As we seek to advance SDL throughout the continuum, part of the problem may lie in the limited framework many use for SDL. Consider a surface or superficial level self-directed learner. I have a patient who smokes cigarettes and wants to quit; I realize I don’t know much about smoking cessation therapy so I plan to find some review articles on the topic, read them, and discuss my thoughts with a colleague; it’s pretty straightforward. Now imagine a deeper or more complex challenge: in the last few weeks I cared for two patients with atrial fibrillation and rapid ventricular rates; one was hypotensive and the other was not—why? This requires a different level of metacognition and curiosity than the first, as well as the ability to engage in a more complex search strategy that doesn’t fit neatly into into a conventional search engine.

In addition, the approach to SDL needs to be integrated into the daily work of trainees and physicians; this is critical to address the issues noted above, to achieve expertise in SDL, and ultimately the adaptive expertise needed in practice. We strive for an underlying curiosity and informed self reflection on one’s practice that routinely launches our physicians in training into SDL, the desire to know not just what to do but why we do it; SDL is a habit of mind and not a tool that is picked up or not used. Perhaps we need to broaden our SDL framework to encompass these ideas and consider SDL as a construct that embodies the process elements associated with self-regulated learning (identification of gaps in knowledge and understanding, creation of strategies to fill the gaps, and assessment and adjustment of one’s learning [6]) as well as the characteristics of the learner (e.g., curiosity) and the culture of the learning environment (e.g., interactions with faculty).

Once we accept a definition and framework for SDL, it is important to identify how to recognize when it is occurring [7]. To date, the emphasis has been on the process by which one identifies and fills a particular knowledge deficit; however, we may need to shift our focus. It may be helpful to use clinical reasoning as an analogy. Clinical reasoning and its related components (cognitive bias, heuristics, etc.) is a complex cognitive task, frequently deconstructed, learned in stages over time, and then synthesized effectively. Utlimately, we care about the outcome of reasoning, not just the process. Was the diagnosis accurate or flawed. Similarly, rather than rigidly define the steps and sequence of the SDL process, it may be more effective to define the outcomes and methodologies for measuring them that are appropriate at various stages in the medical education continuum.

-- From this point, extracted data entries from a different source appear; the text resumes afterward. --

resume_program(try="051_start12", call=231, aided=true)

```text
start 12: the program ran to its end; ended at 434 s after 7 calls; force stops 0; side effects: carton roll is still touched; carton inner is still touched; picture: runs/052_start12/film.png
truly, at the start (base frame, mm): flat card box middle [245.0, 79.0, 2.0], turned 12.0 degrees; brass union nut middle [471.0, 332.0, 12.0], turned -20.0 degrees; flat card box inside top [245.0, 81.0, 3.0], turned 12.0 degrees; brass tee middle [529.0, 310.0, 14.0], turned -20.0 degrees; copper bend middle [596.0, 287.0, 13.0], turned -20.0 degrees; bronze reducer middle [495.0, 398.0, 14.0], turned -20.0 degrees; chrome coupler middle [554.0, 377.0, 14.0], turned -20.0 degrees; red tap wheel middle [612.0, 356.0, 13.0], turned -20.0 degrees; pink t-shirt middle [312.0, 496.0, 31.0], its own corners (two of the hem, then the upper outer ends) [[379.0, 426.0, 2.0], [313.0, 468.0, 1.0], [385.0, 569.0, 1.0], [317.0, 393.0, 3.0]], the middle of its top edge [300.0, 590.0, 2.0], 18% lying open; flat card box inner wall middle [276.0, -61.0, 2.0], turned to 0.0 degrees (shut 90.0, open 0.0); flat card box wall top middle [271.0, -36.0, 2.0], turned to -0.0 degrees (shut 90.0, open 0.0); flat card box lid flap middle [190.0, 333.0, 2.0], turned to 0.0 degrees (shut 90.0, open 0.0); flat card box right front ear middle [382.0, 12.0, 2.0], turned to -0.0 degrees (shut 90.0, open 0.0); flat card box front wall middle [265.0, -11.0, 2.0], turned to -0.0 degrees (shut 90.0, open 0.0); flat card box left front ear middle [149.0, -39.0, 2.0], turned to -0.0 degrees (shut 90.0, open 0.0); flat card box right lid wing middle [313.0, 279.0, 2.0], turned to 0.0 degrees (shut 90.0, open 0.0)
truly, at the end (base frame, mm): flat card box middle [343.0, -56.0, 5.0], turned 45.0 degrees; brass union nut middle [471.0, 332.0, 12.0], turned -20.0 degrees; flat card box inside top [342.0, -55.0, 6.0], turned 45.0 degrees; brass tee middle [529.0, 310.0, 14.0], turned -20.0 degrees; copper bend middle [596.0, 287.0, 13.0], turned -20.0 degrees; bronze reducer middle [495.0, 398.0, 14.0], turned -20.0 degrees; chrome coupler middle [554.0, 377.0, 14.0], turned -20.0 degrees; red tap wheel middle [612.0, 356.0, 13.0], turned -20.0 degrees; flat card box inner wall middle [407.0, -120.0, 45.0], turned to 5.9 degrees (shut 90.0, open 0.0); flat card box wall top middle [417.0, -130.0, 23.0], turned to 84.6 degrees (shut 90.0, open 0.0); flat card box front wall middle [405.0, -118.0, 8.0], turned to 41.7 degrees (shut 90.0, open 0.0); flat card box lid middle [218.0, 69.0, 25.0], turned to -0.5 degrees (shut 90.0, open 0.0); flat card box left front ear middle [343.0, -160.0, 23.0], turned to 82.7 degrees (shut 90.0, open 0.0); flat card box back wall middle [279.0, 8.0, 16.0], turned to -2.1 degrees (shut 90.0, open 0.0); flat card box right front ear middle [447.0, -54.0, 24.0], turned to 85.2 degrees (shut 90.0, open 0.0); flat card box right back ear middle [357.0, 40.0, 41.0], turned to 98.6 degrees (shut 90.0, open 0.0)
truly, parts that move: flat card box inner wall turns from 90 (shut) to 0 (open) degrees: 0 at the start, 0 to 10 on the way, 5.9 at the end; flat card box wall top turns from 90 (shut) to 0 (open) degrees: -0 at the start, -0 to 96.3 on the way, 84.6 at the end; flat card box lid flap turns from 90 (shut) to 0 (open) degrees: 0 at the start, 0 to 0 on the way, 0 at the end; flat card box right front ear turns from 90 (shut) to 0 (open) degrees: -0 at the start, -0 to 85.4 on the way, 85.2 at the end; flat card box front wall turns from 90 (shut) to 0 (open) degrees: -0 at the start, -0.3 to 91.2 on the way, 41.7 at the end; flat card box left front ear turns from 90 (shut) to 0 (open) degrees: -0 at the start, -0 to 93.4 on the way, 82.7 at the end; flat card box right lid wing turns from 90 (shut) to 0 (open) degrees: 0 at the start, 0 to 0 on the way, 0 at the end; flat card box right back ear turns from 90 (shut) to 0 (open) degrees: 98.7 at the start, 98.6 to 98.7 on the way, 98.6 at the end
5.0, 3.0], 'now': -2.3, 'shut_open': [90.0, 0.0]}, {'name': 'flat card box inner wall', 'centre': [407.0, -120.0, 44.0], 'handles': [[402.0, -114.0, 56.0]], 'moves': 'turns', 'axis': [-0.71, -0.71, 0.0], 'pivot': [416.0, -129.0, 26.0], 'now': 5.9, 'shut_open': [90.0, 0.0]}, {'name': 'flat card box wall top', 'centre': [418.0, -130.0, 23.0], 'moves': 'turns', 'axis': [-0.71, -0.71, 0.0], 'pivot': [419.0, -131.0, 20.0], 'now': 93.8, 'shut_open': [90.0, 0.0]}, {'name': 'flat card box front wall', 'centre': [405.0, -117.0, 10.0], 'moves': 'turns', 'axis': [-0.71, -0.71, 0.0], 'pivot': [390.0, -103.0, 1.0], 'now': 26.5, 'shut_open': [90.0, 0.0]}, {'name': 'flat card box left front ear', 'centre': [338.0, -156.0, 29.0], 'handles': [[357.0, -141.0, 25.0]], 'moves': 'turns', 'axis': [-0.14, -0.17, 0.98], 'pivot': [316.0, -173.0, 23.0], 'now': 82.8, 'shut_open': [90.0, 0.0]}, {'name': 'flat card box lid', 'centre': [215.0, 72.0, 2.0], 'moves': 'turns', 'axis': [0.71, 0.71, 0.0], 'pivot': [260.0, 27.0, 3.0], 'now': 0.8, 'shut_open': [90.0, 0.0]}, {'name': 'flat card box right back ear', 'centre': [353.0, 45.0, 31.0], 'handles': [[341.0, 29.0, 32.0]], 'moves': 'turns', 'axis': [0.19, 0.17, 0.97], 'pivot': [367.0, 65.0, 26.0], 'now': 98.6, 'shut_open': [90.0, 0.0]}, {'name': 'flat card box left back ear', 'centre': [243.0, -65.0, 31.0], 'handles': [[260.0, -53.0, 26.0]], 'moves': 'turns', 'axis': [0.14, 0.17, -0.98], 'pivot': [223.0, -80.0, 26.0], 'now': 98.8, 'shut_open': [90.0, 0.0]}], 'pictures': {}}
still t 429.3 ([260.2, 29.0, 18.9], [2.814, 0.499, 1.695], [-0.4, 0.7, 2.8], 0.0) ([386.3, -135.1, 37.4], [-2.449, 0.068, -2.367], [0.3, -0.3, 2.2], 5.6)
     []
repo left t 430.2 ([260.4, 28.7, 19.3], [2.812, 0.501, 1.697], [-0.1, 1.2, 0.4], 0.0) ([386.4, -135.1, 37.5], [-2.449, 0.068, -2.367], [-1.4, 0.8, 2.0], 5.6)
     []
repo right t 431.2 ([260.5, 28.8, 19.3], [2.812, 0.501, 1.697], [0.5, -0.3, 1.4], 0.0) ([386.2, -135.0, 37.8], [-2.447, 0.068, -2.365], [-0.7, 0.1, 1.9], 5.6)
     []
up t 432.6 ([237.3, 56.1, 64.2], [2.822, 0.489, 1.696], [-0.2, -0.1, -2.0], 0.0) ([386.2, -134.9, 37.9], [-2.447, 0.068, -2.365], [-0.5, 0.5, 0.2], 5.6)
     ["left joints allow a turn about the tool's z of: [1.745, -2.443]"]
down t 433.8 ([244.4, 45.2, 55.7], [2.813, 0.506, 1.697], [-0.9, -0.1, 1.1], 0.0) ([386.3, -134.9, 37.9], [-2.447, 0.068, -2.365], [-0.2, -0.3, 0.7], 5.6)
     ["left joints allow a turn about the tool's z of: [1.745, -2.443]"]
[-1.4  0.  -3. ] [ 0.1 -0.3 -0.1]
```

We offer the following suggestions as a way to advance SDL throughout the medical education continuum in the absence of data about what works best and while in pursuit of additional valid and reliable methods to assess SDL [8].

  • Reconceptualize SDL to take into account not only the straightforward inquiries amenable to the SDL process but also the personal and environmental characteristics necessary for identification and correction of deeper, more complex gaps in understanding.

  • Allow flexibility in methodology to achieve SDL and utilize knowledge, reasoning or practice outcomes rather than a process to define achievement of SDL skills.

  • Encourage research on development of tools and outcome measures to demonstrate SDL skills in preclerkship and clinical settings throughout the medical education continuum.

  • Recognize SDL as a habit of practice and engage in a national conversation to develop a research agenda to determine evidence-based “best practices” to develop and sustain this habit in UME, GME and as part of CPD.

Through advancement of our conceptualization of SDL as well as the methodological approaches and ability to measure outcomes of SDL, we can better prepare and maintain the skills of our physician workforce to meet the needs of our patients and society now and in the future, and to support careers that will span many decades.